Bagaimana meresepkan obat untuk pasien geriatri? Mungkinkah menghindari polifarmasi? Bagaimana menentukan prioritasnya? Jawabannya tidak semudah yang dibayangkan. Pertimbangan akan kebutuhan, indikasi, kontraindikasi dan keperluan serta tujuan pengobatan menjadi penting.

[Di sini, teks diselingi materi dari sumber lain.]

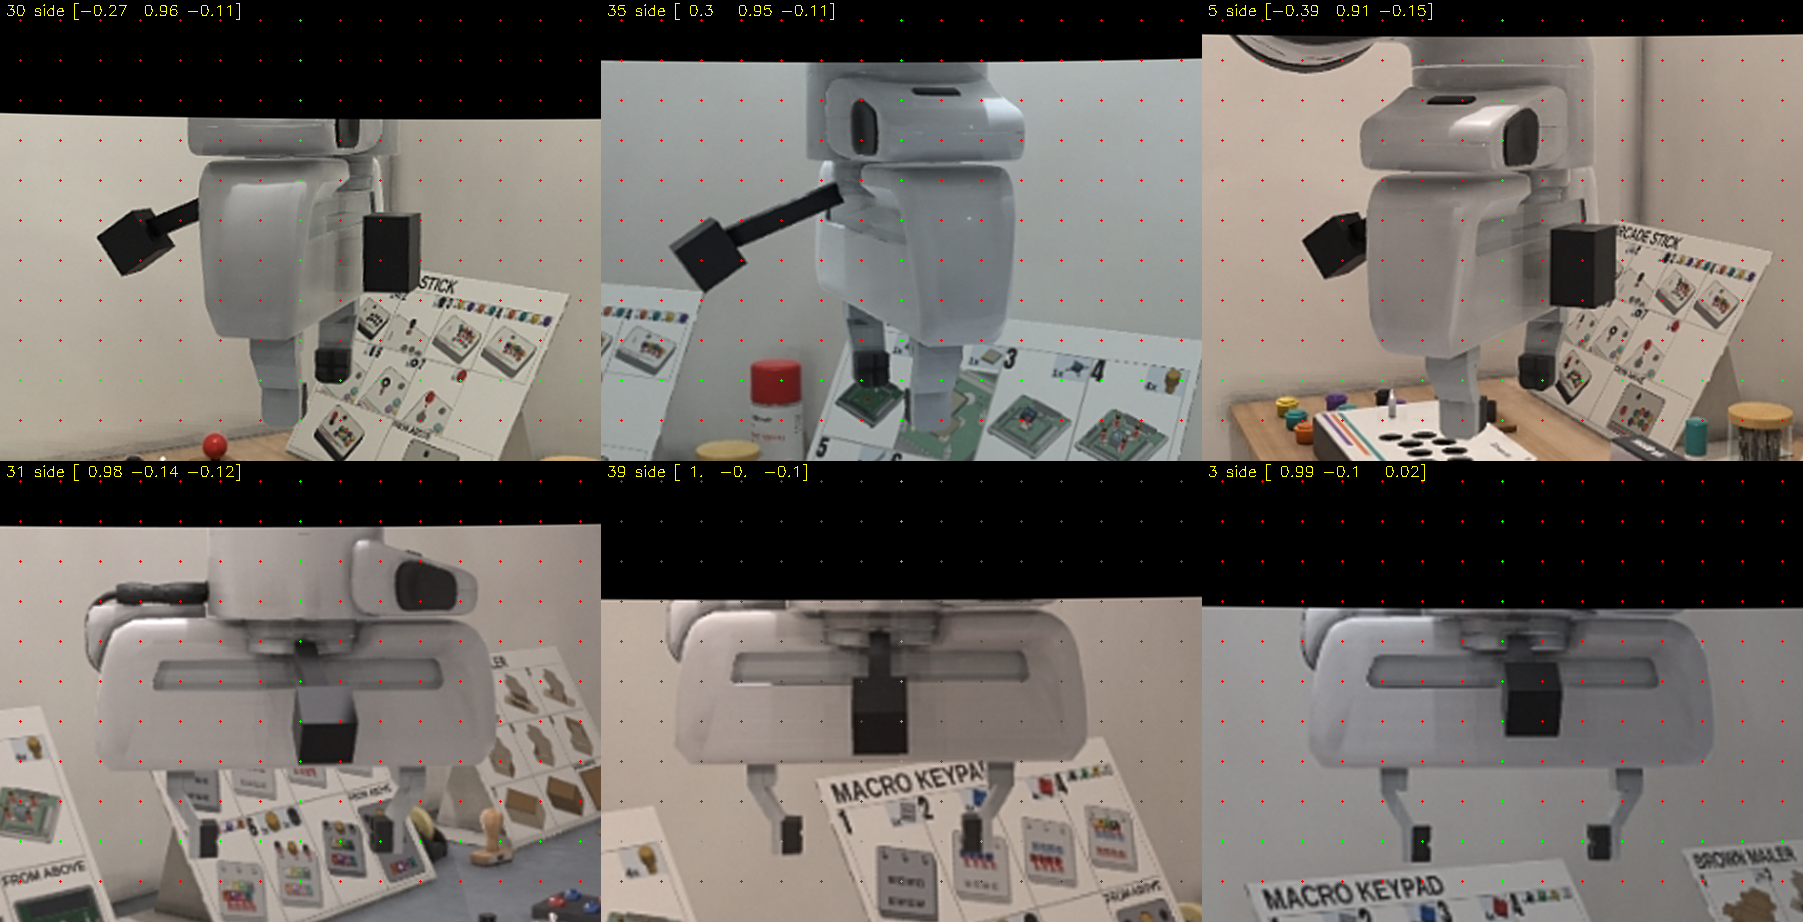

Tujuan pengobatan tidak selalu harus berdasarkan sudut pandang dokter, namun selain penemuan obyektif, perlu pula diingat akan pentingnya pendapat pasien dan keluarga tentang tujuan pengobatan sebelum dokter memutuskan memberikan rejimen pengobatan.Dokter yang menangani pasien geriatri lazimnya tidak bekerja sendiri karena kompleksitas masalah medik dan non medik yang ada. Beberapa dokter dan tenaga kesehatan lain akan bekerja bersama dan sebaiknya di dalam sebuah tim terpadu yang bekerja dengan prinsip interdisiplin dan bukan sekadar multidisiplin apalagi paradisiplin. Kelebihan sistem interdisiplin ini antara lain adalah memungkinkannya pemantauan terus menerus jumlah dan jenis obat yang diberikan sehingga berbagai pihak akan secara otomatis mempunyai kecenderungan saling mengingatkan. Pencapaian tujuan bersama sangat memungkinkan terjalinnya kerja sama yang baik demi kepentingan pasien. Saling keterlibatan yang intens dari masing-masing disiplin akan memperbesar peluang rejimen pengobatan yang lebih efisien sehingga pada gilirannya akan mampu menekan polifarmasi. Setiap dokter yang terlibat senantiasa dituntut untuk mengevaluasi pengobatannya secara rutin; obat yang sudah tidak diprioritaskan akan diganti dengan obat lain yang lebih utama atau dapat dihilangkan dari daftar obat manakala masalah lain menjadi lebih tinggi skala prioritasnya. Dengan demikian maka efektivitas dan keamanan pengobatan bagi setiap pasien akan lebih terjamin .Beberapa langkah praktis berikut ini mungkin dapat lebih memudahkan bagi setiap dokter dan tenaga kesehatan lain yang terlibat:

Mencatat semua obat yang dipakai saat ini (resep dan non-resep, termasuk jamu) Mengenali nama generik dan golongan obat Mengenali indikasi klinik untuk setiap obat Mengetahui profil efek samping setiap obat Mengenali faktor risiko sesuatu efek yang tak terduga (misalnya interaksi) Menyederhanakan rejimen pengobatan Menghentikan pemberian obat tanpa manfaat penyembuhan Menghentikan pemberian obat tanpa indikasi klinik Mengganti dengan obat yang lebih aman, bila perlu Tidak menangani efek tak terduga suatu obat dengan obat lagi Menggunakan obat tunggal bila cara pemberiannya tidak sering Membiasakan untuk melakukan evaluasi daftar obat secara berkala

DAFTAR PUSTAKA

Sumber : Pedoman Pelayan Kefarmasi Untuk Pasien GeriatriDirektorat Bina Kefarmasian dan Alat Kesehatan Departemen Kesehatan RI 2006

Berenbeim DM. 2002. Polypharmacy: overdosing on good intentions. Manag Care;10(3):1-5.Michocki RJ. 2001. Polypharmacy and principles of drug therapy. Adelman AM, Daly MP, eds. 20 Common problems in geriatrics.Boston:McGraw Hill :69-81.Schwartz JB. Clinical Pharmacology. 1999. Hazzard WR, Blass JP, Ettinger WH, Halter JB, Ouslander JG, eds. Principles of Geriatric Medicine and Gerontology. New York:McGraw Hill,:308-9.Smonger AK, Burbank PM. 1995. Drug therapy and the elderly. Boston :Jones Barlett;:53.Tune LE. Delirium. 1999. Hazzard WR, Blass JP, Ettinger WH, Halter JB, Ouslander JG, eds. Principles of Geriatric Medicine and Gerontology. New York:McGraw Hill :1230-3.